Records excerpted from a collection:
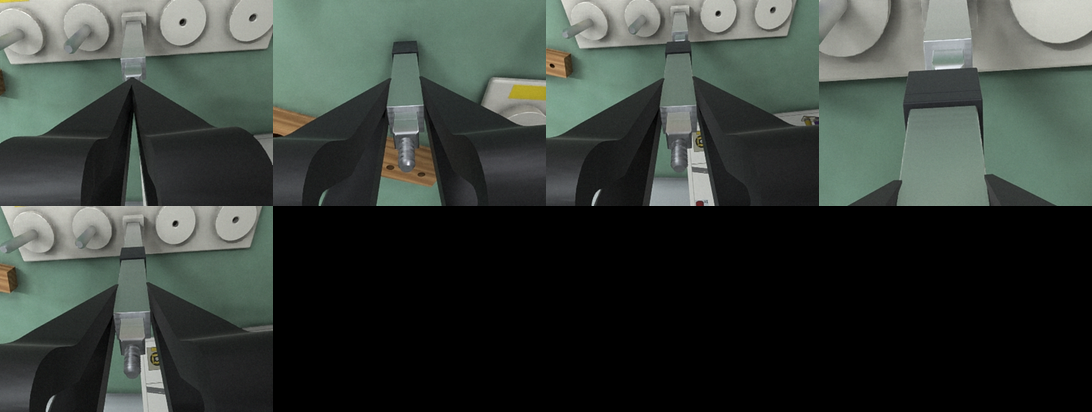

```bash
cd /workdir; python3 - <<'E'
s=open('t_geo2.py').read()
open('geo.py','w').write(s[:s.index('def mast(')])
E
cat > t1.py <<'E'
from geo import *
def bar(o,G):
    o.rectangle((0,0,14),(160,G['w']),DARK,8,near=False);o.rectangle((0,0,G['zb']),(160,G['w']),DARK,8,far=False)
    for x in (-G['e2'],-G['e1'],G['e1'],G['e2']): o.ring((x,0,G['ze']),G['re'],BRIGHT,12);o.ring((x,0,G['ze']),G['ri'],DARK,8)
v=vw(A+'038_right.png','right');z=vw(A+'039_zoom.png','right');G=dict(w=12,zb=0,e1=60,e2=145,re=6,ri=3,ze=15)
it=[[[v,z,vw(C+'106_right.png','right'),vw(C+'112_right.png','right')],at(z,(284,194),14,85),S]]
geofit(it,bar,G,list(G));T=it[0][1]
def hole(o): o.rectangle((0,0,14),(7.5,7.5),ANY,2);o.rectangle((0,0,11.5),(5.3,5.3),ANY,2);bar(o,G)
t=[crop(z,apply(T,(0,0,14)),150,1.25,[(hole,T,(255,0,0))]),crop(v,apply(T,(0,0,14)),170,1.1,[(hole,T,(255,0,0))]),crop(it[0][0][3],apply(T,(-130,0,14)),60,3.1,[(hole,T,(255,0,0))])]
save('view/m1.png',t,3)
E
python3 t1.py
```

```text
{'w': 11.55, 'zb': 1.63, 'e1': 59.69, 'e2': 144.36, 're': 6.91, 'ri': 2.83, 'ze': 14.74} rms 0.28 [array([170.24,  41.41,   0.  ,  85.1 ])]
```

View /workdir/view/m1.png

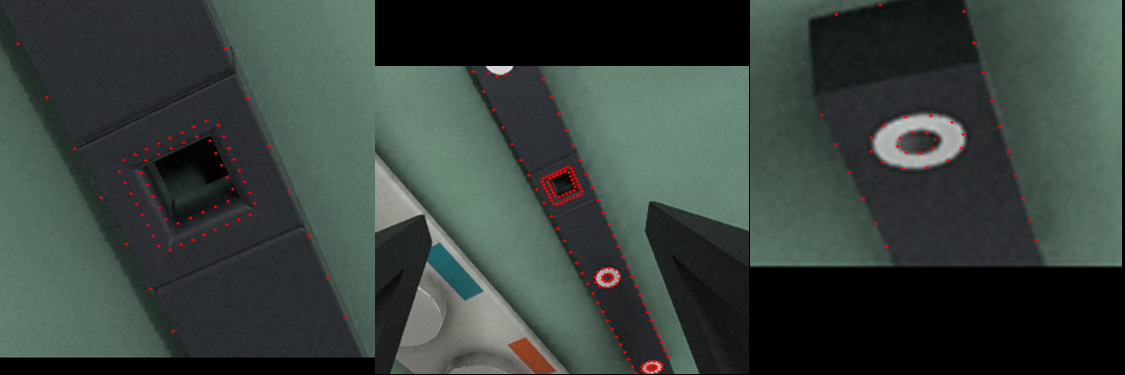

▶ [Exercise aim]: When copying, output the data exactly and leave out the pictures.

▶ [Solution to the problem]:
```bash
cd /workdir; python3 - <<'E'
s=open('t_geo2.py').read()
open('geo.py','w').write(s[:s.index('def mast(')])
E
cat > t1.py <<'E'
from geo import *
def bar(o,G):
    o.rectangle((0,0,14),(160,G['w']),DARK,8,near=False);o.rectangle((0,0,G['zb']),(160,G['w']),DARK,8,far=False)
    for x in (-G['e2'],-G['e1'],G['e1'],G['e2']): o.ring((x,0,G['ze']),G['re'],BRIGHT,12);o.ring((x,0,G['ze']),G['ri'],DARK,8)
v=vw(A+'038_right.png','right');z=vw(A+'039_zoom.png','right');G=dict(w=12,zb=0,e1=60,e2=145,re=6,ri=3,ze=15)
it=[[[v,z,vw(C+'106_right.png','right'),vw(C+'112_right.png','right')],at(z,(284,194),14,85),S]]
geofit(it,bar,G,list(G));T=it[0][1]
def hole(o): o.rectangle((0,0,14),(7.5,7.5),ANY,2);o.rectangle((0,0,11.5),(5.3,5.3),ANY,2);bar(o,G)
t=[crop(z,apply(T,(0,0,14)),150,1.25,[(hole,T,(255,0,0))]),crop(v,apply(T,(0,0,14)),170,1.1,[(hole,T,(255,0,0))]),crop(it[0][0][3],apply(T,(-130,0,14)),60,3.1,[(hole,T,(255,0,0))])]
save('view/m1.png',t,3)
E
python3 t1.py
```

```text
{'w': 11.55, 'zb': 1.63, 'e1': 59.69, 'e2': 144.36, 're': 6.91, 'ri': 2.83, 'ze': 14.74} rms 0.28 [array([170.24,  41.41,   0.  ,  85.1 ])]
```

View /workdir/view/m1.png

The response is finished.